Christmastime is upon us.
History teaches us we will send 2 1/2 billion, with a "B" cards, use 38,000 mile of ribbon and cover gifts with 4 million tons of wrapping paper.
Studies have shown that between Thanksgiving and Christmas, the average American household will put out about 25 percent more waste. That's somewhere around 5 million ADDITIONAL tons of waste matter.
OK, so what to do to leave a little less footprint in the landfill?
Start with looking for wrapping paper that is made from recycled content. Buy only paper. Remember, if it rips, it's paper. The other stuff is usually something glossy, shiny, full of sparkles, but also full of metal strand that prevent it from being torn. The foil and metallic content also prevent recycling it.
If you've got lots of gift paper in storage, or even if you are buying some really nice paper products, no worries. Set it aside to recycle once it's been used.
As is always the case with recycling, the easier you make it, the more success you will have. Instead of having one of those big, black, plastic bags to toss the used paper into, use a paper sack. Most stores during the holiday rush provide huge, oversized, paper sacks. Get one and save it. As you're opening gifts, or during the cleanup, put all the used wrap in this sack. Once the used paper is captured inside the other paper, the whole thing is ready to put in your paper recycling bin.
Don't forget, the cardboard cores for the wrapping paper, tissue paper, unwanted boxes, paper ID tags, envelopes from cards, all that stuff can be returned to a paper recycling center.

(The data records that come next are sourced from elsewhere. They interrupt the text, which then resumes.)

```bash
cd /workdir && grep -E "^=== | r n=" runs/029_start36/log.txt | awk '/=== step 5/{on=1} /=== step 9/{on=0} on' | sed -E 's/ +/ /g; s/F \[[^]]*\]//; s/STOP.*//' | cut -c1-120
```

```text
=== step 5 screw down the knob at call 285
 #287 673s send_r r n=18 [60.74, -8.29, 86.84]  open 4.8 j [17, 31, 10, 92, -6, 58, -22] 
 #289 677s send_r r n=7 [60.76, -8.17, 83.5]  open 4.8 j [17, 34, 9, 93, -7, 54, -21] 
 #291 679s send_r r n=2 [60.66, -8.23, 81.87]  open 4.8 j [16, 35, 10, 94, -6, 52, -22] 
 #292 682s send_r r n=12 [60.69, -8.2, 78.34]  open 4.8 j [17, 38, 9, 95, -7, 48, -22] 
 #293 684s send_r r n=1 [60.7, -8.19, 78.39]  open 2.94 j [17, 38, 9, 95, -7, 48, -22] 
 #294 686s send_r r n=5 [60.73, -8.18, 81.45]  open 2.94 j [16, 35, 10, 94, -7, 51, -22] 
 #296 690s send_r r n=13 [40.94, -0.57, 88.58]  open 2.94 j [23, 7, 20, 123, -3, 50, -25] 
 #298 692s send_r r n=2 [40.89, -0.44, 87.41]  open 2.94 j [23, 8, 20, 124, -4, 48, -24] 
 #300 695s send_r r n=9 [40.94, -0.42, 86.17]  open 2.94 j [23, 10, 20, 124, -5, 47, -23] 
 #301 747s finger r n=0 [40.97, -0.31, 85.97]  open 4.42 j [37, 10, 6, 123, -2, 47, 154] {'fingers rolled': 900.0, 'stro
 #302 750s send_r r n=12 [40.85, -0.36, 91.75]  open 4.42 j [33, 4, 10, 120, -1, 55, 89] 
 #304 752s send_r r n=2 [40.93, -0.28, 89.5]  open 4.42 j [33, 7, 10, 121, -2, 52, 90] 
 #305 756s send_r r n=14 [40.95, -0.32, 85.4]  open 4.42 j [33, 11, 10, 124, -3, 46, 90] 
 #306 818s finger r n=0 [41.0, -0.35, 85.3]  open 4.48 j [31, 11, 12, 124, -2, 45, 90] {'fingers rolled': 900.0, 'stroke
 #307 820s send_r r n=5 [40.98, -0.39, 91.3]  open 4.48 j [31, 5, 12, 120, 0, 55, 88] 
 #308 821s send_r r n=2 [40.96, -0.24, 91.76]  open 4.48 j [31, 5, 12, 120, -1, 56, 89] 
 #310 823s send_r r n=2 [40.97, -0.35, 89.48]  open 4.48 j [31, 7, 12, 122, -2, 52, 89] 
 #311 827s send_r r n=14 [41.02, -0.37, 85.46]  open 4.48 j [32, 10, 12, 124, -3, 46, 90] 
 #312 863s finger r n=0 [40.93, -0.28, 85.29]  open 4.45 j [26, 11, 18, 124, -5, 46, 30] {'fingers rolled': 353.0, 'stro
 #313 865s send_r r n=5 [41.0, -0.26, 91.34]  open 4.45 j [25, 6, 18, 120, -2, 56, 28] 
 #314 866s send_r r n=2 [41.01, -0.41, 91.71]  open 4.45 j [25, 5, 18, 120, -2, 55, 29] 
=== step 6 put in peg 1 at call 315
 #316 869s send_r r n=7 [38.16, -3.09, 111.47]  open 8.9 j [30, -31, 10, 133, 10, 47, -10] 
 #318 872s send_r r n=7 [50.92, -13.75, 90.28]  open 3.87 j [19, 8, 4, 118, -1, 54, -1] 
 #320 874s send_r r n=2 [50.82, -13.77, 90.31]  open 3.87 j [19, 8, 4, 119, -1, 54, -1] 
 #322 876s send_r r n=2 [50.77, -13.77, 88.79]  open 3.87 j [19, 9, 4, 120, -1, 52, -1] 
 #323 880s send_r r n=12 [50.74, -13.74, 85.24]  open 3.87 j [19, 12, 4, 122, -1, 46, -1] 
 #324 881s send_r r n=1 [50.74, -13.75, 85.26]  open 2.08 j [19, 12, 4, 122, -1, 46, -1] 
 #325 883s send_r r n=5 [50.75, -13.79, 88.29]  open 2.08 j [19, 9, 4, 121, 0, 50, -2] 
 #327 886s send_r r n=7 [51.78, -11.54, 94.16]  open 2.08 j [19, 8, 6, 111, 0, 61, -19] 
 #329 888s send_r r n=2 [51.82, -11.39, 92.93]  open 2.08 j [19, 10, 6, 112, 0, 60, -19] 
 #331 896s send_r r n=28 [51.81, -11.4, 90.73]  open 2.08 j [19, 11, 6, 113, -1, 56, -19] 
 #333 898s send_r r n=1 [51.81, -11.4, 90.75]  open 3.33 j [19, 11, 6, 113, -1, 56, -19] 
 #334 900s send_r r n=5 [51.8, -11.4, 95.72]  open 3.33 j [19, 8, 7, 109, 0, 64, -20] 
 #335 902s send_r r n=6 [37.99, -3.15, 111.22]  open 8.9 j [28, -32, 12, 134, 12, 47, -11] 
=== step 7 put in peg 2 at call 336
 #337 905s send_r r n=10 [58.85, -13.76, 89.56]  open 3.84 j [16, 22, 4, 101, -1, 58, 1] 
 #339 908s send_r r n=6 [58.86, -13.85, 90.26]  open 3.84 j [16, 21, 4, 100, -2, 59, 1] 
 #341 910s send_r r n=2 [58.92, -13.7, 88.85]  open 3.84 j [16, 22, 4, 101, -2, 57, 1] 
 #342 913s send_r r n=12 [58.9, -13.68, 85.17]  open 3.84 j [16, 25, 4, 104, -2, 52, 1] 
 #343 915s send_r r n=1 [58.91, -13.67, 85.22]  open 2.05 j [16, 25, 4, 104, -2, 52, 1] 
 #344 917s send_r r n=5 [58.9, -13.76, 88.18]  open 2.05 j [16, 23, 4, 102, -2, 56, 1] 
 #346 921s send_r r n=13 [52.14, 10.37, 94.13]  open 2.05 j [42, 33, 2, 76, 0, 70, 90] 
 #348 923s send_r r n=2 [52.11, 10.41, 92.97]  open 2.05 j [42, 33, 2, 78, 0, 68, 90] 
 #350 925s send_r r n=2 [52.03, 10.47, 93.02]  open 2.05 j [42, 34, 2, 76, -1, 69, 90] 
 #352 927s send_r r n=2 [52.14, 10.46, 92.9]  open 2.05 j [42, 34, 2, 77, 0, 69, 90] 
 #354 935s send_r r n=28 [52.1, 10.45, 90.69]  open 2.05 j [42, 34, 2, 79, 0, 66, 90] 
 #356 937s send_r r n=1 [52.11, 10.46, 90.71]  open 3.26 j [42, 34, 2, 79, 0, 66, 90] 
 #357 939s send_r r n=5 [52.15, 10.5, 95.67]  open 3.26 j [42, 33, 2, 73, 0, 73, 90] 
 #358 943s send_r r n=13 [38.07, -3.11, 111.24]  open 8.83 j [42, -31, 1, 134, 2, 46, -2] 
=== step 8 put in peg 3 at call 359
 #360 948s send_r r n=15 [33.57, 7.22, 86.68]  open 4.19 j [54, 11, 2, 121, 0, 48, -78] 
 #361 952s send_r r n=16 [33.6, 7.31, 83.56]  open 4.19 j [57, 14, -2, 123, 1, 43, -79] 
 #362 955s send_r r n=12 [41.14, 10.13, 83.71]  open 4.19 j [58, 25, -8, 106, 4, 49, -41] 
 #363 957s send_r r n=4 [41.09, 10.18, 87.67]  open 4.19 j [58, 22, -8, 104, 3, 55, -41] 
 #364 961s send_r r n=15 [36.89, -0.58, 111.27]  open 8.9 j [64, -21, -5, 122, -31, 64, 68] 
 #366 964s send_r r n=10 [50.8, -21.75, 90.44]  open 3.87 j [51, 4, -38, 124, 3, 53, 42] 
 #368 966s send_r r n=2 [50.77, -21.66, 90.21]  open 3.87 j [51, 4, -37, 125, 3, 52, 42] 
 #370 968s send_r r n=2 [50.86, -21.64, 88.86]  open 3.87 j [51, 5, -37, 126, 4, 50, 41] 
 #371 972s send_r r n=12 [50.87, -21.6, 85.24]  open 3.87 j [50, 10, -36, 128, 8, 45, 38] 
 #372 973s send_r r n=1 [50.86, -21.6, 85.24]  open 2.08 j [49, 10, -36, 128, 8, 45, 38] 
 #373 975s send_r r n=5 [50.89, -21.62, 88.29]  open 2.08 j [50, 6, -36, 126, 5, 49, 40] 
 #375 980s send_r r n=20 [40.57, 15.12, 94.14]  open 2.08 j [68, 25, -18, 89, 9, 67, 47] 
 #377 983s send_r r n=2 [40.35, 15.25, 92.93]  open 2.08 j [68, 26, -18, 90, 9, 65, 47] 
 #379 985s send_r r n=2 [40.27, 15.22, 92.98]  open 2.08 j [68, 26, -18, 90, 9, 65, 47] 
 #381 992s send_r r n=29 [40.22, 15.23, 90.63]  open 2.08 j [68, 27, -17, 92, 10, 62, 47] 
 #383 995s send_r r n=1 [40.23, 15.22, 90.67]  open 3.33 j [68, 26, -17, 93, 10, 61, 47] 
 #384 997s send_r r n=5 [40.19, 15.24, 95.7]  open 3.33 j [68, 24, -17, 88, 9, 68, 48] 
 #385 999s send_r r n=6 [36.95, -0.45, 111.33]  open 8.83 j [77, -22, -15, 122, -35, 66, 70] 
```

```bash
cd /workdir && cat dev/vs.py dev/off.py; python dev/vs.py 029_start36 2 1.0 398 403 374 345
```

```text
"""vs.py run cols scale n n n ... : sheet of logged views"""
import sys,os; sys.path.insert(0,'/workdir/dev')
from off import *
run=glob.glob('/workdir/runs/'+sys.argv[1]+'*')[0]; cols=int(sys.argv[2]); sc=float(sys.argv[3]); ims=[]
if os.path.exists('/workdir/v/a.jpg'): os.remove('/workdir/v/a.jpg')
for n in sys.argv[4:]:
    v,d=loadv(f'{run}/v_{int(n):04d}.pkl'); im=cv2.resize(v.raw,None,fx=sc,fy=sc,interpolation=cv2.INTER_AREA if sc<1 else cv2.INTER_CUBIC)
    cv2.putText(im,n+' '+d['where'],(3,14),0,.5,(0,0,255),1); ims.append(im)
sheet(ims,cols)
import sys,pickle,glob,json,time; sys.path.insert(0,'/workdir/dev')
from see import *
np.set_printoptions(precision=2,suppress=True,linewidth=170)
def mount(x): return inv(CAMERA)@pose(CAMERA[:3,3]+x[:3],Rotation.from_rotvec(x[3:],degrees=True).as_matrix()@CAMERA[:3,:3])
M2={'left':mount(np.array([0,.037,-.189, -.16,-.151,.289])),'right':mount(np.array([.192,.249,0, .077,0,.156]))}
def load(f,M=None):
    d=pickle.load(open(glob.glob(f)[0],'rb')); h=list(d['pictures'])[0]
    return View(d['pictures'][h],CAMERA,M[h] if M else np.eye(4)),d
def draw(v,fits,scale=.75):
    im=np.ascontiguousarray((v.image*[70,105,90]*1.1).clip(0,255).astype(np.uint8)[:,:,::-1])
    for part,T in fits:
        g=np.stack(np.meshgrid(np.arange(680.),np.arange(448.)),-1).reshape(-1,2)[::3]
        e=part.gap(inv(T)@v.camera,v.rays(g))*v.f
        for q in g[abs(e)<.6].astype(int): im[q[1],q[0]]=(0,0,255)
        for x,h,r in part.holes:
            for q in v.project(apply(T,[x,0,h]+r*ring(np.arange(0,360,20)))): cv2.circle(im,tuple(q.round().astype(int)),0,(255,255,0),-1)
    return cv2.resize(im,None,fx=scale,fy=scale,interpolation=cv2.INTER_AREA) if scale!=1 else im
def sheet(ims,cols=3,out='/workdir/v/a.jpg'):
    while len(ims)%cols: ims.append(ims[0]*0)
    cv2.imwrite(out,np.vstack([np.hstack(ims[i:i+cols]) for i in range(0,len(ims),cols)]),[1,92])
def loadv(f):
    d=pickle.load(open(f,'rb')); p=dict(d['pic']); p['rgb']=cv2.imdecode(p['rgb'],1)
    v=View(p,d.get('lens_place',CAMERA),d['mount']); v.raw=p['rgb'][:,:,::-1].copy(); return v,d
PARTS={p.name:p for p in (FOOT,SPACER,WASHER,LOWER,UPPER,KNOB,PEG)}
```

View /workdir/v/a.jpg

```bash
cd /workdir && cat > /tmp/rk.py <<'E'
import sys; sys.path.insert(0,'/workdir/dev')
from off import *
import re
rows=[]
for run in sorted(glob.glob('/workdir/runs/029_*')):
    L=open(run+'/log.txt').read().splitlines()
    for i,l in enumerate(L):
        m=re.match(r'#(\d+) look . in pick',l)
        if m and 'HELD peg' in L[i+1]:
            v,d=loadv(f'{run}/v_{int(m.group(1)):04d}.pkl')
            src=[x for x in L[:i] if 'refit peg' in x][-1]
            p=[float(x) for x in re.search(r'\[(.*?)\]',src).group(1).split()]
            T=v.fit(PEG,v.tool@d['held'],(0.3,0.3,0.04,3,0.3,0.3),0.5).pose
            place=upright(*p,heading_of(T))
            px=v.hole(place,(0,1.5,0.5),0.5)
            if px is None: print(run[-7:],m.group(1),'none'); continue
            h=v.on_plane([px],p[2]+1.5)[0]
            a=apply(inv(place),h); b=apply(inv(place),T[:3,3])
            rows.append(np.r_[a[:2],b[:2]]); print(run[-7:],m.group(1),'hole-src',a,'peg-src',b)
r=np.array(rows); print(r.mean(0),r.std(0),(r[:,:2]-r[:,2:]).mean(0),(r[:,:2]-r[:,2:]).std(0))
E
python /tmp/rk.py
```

Instead of using tissue paper as filler in a box, you could be collecting your filler medium all year round. The Sunday funnies make great filler. Again, not difficult to store. Clear a spot in the garage, closet shelf or in the utility room cabinet. Fifth sheets of comics do not take up much space. For that matter, once opened up, the average sheet of comics covers most medium size shirt boxes. The comics could actually cover your gift box instead of purchasing paper.
Again, using the Carnegie Mellon Green Practices, if every American wrapped up just three gifts in reused, recycled materials, it would save enough paper to cover 45,000 football fields.